Vous le voyez chers collègues la collectivité régionale prend toute sa part dans la gestion de cette crise et peut-être même davantage.
J’ajouterai quelques réflexions personnelles à ce stade.
La crise que nous traversons appelle une réflexion urgente sur la place de l’Etat, sa doctrine et ses moyens. Il faut dire avec beaucoup de modestie que personne ne voudrait avoir à gérer une telle crise, mais nous avons quand même pu observer depuis plusieurs semaines, en vrac impréparation, ambigüité, confusion, cafouillage, et même de l’indélicatesse sur le tarmac de l’aéroport de Bâle-Mulhouse. Cette réflexion sur la place de l’Etat, et notamment l’articulation de son rôle avec les pouvoirs décentralisés est devant nous. C’est aussi la question des services publics qui est posée, dans le domaine de la santé évidemment, mais pas Seulement
Deuxième réflexion, alors que la crise sanitaire est là, alors que s’annonce une crise économique et sociale majeure, notre majorité ne veut pas renoncer à amplifier les transitions que nous avions entreprises. D’âpres débats politiques se préparent sur le financement de la crise, sur la répartition de l’effort entre les plus fortunés et les autres, sur le code du travail, sur la poursuite de la transition énergétique. Evitons l’erreur tragique d’un monde d’après qui serait seulement le business as usual : la reprise, la relance, le redémarrage, le rattrapage… en un mot le monde d’avant en pire. Alors que des lobbies négocient déjà à la baisse les normes environnementales, nous devons sans naïveté, avec lucidité, répéter que la transition écologique n’est pas négociable, que la justice sociale et la réduction des inégalités demeurent des impératifs vitaux à l’échelle planétaire. Le courage après cette crise ne sera pas pour les responsables politiques de se réfugier dans leurs certitudes d’avant, mais de continuer à inventer le monde d’après.

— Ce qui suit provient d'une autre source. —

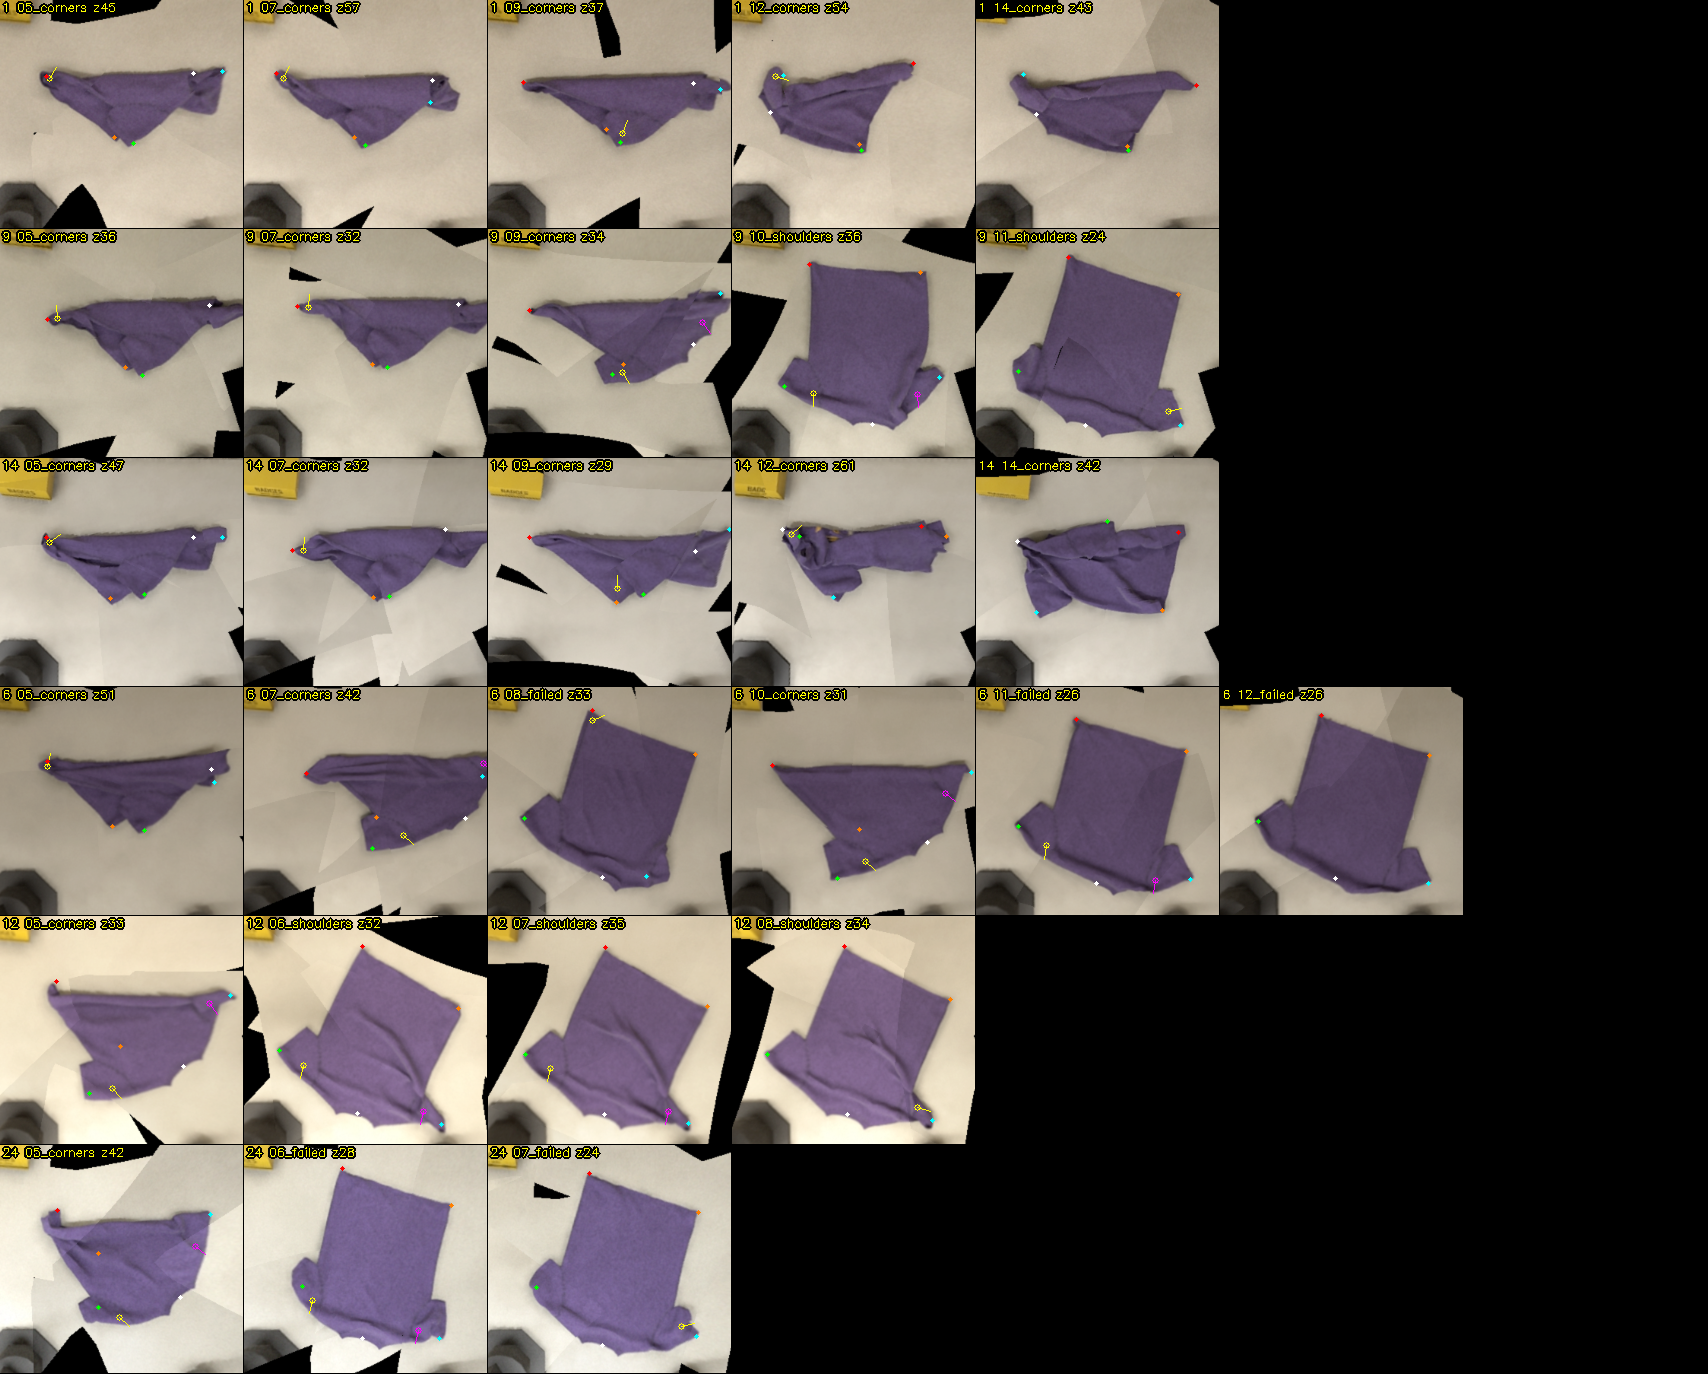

Et dans notre région, cette crise a eu un grand avantage. Elle a mis en lumière des acteurs et des initiatives riches de responsabilité, de créativité, de résilience et de solidarité. C’est sur tous ceux là que nous devons nous appuyer et miser pour la suite. Ils ont déjà un pied dans le monde d’après et nous montrent le chemin.
Solidarité, sobriété, ancrage local de notre économie voilà le viatique de notre majorité régionale dans la période qui s’ouvre».